PERL provides nice features for reading binary files (VF and TFM
files) through pipes, for example:
  open(VF, "vftovp $vffontname $tfmfontname |");
  while (<VF> {
     "process next line of VPL file derived from VF";
  }

So reading the metrics for all characters in a TFM file (your .mtx) and
the information in an encoding file (like 8r.enc) is not difficult.
And with that information above function (it looks like it writes
something to a PL and/or VPL file) seems no real problem.  Macros do
form real pitfalls for programmers. That is the reason C++ has
abondoned them in favour of inline functions (whose use can be checked
at compile time). In PERL you can write powerfull functions.

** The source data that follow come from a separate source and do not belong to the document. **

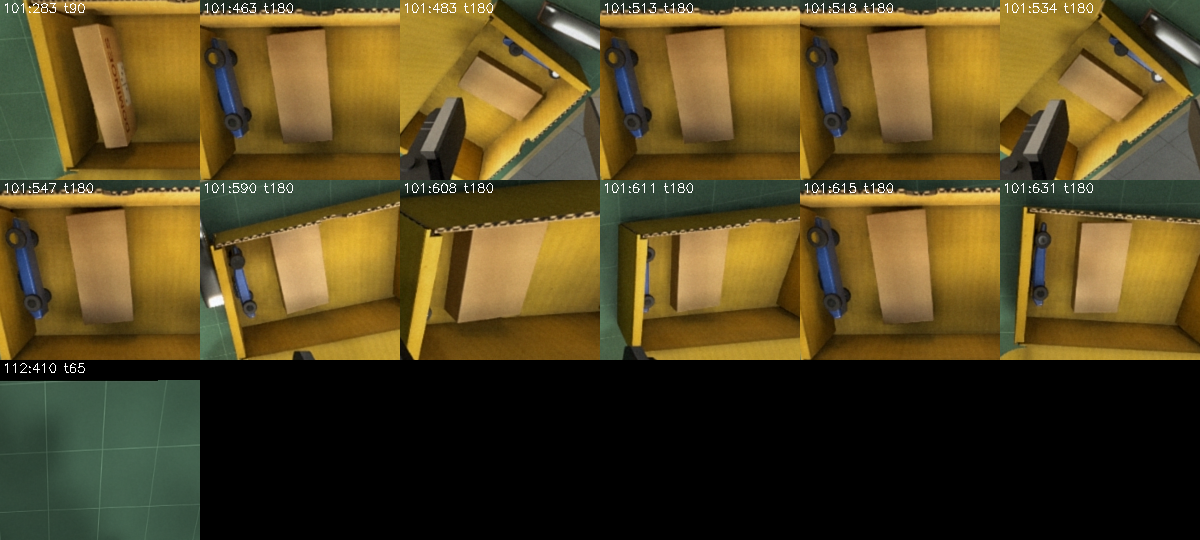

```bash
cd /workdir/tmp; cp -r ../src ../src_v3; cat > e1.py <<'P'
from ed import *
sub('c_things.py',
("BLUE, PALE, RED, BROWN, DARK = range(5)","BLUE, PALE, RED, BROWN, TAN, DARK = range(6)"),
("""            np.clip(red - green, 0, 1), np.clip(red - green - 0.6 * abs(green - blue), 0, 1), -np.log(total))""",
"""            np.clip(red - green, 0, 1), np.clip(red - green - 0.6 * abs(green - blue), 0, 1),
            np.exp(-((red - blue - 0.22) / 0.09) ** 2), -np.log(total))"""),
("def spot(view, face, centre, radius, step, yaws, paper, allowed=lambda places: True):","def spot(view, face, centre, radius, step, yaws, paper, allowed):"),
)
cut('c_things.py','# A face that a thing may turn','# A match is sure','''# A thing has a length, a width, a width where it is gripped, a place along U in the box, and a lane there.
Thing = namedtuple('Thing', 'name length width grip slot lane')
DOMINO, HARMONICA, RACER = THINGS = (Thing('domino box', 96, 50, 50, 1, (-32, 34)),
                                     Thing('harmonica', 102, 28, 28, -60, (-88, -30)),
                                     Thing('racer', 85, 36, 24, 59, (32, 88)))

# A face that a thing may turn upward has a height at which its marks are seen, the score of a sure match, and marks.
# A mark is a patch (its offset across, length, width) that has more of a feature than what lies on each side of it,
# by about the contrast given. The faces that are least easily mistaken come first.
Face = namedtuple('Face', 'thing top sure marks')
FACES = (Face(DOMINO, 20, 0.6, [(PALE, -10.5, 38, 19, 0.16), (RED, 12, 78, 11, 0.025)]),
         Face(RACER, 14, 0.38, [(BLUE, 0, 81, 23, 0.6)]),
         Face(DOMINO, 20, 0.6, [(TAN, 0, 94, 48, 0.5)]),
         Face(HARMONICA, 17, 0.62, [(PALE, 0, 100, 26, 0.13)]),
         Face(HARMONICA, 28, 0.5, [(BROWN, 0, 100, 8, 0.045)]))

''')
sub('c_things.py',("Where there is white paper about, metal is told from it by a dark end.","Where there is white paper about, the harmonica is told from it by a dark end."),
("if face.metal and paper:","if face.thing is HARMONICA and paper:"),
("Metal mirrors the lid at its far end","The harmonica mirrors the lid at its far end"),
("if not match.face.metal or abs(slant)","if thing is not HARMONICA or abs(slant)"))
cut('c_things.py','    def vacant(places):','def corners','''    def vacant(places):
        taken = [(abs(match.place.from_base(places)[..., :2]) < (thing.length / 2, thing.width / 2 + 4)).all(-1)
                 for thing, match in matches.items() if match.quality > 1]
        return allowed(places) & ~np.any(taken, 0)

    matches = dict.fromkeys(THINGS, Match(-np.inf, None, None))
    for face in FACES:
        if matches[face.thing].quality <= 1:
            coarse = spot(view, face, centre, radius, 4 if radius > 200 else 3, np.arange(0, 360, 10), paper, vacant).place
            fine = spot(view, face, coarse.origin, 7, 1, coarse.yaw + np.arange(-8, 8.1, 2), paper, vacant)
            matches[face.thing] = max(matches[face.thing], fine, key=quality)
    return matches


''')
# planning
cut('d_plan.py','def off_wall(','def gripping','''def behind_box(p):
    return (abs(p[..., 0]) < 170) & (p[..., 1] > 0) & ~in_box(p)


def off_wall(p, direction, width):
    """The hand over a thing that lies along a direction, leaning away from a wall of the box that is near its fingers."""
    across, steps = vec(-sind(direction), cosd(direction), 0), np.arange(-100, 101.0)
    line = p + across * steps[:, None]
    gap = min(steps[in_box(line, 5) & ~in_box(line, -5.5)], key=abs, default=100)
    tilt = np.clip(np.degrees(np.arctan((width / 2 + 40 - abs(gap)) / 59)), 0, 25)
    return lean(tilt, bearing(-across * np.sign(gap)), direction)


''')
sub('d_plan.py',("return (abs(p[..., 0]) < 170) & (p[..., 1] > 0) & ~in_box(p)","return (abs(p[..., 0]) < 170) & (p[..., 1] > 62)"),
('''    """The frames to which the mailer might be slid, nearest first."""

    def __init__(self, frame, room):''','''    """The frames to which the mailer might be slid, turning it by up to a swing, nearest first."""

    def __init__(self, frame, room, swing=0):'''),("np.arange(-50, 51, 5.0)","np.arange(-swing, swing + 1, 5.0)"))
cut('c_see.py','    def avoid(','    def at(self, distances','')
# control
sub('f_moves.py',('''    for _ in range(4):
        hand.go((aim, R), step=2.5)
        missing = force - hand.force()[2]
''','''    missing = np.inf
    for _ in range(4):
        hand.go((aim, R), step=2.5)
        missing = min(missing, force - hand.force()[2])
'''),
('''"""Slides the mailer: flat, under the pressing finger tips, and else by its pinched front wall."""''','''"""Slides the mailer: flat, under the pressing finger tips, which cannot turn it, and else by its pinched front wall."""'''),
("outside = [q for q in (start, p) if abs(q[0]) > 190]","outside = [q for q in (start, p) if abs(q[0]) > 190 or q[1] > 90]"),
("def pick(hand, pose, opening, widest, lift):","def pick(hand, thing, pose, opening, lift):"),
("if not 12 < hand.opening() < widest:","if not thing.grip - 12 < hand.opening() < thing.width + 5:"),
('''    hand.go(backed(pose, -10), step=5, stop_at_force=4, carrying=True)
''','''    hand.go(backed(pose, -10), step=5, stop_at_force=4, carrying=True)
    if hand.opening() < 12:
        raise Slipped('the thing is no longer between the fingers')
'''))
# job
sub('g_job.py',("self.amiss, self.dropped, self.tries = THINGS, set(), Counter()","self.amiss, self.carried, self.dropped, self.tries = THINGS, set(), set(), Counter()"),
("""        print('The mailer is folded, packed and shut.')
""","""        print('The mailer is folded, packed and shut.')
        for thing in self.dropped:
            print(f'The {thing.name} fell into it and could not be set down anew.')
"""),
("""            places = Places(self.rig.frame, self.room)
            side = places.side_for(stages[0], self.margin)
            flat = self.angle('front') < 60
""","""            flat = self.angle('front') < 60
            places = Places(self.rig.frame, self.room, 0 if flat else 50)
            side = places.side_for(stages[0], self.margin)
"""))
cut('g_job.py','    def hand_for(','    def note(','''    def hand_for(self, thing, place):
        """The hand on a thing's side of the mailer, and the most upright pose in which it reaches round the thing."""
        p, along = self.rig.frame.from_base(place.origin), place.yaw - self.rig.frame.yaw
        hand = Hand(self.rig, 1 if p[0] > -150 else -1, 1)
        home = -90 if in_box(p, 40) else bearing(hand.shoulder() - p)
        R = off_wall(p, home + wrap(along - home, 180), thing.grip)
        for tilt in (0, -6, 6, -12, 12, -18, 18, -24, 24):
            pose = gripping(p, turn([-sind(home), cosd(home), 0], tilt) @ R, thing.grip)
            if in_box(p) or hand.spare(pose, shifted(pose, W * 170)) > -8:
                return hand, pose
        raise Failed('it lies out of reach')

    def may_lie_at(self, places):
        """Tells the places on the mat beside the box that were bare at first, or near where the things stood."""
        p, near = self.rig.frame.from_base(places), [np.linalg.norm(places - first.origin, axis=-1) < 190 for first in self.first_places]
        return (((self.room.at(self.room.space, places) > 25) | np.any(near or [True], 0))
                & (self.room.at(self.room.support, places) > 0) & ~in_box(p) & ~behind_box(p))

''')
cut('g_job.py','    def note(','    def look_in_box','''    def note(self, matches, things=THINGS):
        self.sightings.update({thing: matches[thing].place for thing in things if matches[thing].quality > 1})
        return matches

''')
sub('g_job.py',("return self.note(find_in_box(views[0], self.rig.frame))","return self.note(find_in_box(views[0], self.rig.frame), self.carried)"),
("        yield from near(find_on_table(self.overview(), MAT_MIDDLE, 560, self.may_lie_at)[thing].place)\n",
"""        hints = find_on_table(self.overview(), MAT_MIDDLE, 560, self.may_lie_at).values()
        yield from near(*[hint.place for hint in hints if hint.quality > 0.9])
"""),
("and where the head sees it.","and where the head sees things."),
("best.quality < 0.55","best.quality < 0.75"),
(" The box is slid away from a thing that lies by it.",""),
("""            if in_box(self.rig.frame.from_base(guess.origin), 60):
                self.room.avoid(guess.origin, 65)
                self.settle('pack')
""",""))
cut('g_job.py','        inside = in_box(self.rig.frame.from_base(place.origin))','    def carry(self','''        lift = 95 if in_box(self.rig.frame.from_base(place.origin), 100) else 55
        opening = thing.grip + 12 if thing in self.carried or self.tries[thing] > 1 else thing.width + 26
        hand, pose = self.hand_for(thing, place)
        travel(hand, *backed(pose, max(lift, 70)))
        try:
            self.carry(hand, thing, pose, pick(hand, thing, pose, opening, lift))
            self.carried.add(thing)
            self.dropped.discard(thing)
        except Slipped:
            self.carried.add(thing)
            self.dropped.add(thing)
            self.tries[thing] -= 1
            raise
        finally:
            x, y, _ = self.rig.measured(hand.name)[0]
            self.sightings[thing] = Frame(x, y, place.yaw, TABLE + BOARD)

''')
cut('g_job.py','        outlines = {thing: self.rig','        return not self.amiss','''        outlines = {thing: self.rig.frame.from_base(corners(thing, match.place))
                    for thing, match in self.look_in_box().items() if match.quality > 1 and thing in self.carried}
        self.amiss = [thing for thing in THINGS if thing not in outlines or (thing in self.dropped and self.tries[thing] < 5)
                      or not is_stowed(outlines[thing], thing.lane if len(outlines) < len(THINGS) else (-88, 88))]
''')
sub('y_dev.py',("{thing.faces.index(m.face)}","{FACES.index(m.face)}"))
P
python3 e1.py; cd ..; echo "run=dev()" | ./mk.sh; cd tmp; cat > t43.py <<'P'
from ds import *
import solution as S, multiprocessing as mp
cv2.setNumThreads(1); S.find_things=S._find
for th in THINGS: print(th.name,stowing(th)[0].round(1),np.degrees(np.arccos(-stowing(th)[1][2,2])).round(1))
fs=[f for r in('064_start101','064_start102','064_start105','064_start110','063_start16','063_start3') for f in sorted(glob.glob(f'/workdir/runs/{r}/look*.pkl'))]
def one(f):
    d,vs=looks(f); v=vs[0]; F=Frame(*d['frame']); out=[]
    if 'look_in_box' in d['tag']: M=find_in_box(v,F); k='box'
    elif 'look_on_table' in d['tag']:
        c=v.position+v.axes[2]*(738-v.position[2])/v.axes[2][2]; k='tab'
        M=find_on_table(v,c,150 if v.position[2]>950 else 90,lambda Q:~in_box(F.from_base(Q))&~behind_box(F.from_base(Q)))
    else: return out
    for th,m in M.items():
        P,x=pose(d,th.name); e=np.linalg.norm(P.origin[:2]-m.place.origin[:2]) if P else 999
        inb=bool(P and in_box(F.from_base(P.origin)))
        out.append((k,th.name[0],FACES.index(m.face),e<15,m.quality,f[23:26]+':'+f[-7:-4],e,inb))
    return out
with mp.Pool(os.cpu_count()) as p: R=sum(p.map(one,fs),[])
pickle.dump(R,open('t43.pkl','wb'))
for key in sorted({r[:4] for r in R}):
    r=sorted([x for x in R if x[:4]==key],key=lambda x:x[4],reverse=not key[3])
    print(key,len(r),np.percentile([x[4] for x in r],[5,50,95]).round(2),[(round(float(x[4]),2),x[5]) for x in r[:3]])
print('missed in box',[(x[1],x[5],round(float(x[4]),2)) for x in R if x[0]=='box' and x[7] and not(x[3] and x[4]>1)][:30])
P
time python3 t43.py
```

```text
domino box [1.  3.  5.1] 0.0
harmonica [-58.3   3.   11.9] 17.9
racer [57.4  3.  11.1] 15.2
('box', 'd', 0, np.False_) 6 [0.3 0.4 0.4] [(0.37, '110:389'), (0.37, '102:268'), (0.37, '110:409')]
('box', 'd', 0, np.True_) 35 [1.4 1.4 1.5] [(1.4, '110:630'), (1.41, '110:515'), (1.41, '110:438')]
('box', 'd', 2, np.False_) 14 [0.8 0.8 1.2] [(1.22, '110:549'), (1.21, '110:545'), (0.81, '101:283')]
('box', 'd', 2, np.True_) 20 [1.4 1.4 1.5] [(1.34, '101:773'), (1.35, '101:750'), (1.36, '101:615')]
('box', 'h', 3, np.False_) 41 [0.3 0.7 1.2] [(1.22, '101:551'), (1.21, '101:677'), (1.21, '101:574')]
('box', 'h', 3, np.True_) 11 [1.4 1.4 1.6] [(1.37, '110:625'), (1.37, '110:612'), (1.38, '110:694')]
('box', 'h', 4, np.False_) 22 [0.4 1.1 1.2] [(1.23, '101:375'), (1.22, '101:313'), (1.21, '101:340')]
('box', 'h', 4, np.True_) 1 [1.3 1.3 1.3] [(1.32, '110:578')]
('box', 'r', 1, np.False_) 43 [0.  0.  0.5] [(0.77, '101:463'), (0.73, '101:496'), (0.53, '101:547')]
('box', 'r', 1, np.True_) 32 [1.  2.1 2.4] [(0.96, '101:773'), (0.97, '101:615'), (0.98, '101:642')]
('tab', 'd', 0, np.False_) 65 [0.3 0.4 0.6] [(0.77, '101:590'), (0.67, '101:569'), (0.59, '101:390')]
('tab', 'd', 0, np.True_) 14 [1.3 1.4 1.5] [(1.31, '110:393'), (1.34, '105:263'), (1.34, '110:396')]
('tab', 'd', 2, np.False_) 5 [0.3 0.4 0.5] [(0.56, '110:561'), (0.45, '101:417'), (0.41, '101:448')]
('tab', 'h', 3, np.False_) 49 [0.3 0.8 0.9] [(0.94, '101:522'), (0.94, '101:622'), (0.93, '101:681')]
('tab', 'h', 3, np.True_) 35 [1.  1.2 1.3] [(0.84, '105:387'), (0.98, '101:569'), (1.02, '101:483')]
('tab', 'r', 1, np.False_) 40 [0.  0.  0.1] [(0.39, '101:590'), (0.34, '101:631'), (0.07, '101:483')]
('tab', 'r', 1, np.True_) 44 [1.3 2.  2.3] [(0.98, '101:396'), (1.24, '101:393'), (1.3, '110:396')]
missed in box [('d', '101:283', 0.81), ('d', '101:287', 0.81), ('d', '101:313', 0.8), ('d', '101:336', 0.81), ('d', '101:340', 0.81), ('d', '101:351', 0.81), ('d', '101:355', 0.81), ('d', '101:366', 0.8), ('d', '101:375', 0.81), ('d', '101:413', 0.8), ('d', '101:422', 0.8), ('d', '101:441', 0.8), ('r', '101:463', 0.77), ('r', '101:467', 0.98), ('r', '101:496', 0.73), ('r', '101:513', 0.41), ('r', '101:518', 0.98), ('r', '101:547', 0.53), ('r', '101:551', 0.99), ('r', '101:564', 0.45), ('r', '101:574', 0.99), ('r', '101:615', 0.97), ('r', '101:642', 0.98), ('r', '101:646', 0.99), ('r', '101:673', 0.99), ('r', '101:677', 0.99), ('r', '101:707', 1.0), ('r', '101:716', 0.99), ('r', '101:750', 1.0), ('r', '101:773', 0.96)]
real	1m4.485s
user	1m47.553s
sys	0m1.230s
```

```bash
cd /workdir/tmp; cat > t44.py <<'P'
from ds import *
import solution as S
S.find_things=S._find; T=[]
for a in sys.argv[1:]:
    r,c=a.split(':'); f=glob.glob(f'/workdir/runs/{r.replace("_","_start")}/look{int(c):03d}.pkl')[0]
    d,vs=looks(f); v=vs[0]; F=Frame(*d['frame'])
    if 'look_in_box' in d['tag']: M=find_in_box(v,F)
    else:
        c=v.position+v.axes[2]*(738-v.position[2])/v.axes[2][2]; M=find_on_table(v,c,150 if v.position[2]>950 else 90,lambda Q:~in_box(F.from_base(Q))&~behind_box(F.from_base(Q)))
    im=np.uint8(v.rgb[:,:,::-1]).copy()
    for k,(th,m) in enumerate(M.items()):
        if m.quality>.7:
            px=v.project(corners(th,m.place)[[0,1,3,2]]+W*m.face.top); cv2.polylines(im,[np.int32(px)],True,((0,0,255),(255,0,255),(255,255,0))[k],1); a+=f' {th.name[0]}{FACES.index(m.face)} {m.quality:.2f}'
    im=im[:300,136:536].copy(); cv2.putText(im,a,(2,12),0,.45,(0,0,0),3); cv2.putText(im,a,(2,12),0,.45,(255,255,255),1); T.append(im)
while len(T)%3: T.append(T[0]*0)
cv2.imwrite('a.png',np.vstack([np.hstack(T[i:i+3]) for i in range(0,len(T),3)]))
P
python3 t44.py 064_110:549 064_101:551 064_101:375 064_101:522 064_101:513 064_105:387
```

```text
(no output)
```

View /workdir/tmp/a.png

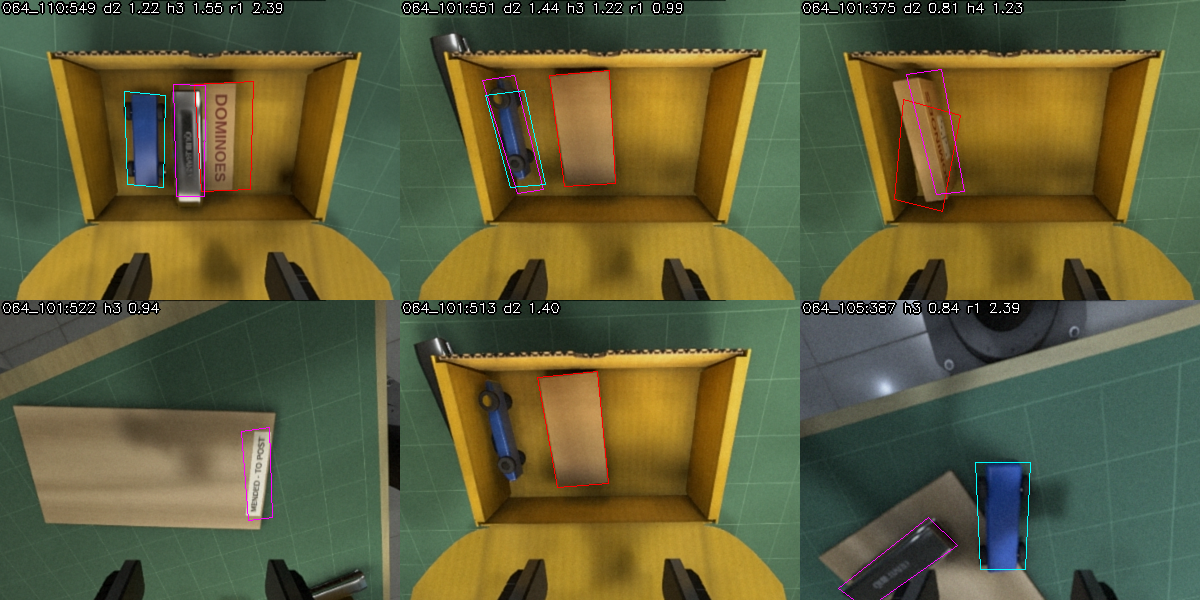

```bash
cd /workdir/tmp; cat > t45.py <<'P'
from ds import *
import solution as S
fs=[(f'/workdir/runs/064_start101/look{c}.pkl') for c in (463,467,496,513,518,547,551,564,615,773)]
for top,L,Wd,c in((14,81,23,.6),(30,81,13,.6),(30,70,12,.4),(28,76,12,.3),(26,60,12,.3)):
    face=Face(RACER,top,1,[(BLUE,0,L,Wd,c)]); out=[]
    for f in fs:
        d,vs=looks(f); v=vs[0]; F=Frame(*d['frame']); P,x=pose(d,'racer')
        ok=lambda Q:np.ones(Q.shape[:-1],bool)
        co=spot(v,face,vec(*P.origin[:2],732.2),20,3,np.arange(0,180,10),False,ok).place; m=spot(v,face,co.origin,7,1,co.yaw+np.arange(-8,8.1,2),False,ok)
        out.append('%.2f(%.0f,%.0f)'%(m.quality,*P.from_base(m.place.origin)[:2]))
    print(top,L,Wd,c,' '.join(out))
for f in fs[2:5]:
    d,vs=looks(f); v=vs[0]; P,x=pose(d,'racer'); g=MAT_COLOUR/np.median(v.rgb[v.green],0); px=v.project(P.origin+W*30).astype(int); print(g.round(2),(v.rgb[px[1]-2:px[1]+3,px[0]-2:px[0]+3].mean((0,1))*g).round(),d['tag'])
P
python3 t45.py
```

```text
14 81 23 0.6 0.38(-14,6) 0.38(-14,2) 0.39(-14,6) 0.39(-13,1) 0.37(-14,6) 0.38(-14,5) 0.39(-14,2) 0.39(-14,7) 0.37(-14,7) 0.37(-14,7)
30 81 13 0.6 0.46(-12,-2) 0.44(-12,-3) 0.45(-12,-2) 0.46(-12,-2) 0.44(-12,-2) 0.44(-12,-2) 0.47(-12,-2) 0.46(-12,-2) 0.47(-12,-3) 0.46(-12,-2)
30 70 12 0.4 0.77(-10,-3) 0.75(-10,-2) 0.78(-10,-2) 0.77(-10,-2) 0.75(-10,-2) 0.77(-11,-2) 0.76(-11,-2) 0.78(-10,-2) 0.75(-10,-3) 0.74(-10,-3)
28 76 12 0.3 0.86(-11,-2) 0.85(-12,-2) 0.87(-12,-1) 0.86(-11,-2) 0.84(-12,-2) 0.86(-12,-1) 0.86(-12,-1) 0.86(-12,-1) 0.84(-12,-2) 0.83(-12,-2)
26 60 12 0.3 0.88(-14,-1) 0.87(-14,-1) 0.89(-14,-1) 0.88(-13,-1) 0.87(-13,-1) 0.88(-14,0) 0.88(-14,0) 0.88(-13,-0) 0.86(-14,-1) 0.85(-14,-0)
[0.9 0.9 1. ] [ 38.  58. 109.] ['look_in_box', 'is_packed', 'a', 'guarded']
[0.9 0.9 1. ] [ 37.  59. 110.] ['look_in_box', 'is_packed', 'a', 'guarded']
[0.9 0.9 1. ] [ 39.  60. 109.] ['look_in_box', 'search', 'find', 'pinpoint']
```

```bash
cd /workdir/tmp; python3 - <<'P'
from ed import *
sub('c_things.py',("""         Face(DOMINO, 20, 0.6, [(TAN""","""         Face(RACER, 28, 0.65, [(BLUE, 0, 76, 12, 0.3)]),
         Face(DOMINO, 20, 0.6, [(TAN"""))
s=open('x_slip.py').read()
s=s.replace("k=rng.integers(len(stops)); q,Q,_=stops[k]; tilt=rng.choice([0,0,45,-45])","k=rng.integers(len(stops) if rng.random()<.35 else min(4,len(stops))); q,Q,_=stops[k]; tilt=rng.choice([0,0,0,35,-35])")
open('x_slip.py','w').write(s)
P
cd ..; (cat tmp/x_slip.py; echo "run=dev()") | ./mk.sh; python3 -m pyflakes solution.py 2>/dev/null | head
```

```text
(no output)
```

But perhaps you can think of more difficult issues?

> 
> Fontinst does have a published API for the syntax of commands like
> \setcommand, \ifisglyph etc. etc. but writing a parser and interpreter
> for it would effectively mean reinventing TeX's mouth.  One of the
> reasons why it's implemented in TeX in the first place is to make use
> of the macro language.
> 
> Fontinst itself is only ~2.5kLOC, but once you include all the .mtx
> and .etx files which come with it it's ~12kLOC.  Porting it would be a
> major enterprise for not terribly much gain compared to using perl
> scripts to postprocess fontinst output.
> 
> Alan.
> 

In my opinion the benefits are:
 (1) better understandability
 (2) as a consequence a better maintainability
 (3) no postprocessing needed to generate checksums
 (4) PERL can use all memory your computer has onboard (no fixed arrays like
     TeX).

For most people TeX programming is like assembler programming. The
abstraction level is very low. TeX was never ment to be a general
purpose programming language.

After all this propaganda for PERL I realise that writing PERL needs to
be learned. That takes time (not that much as in TeX). If you decide to
rewrite fontinst in PERL I am willing to help you with the design.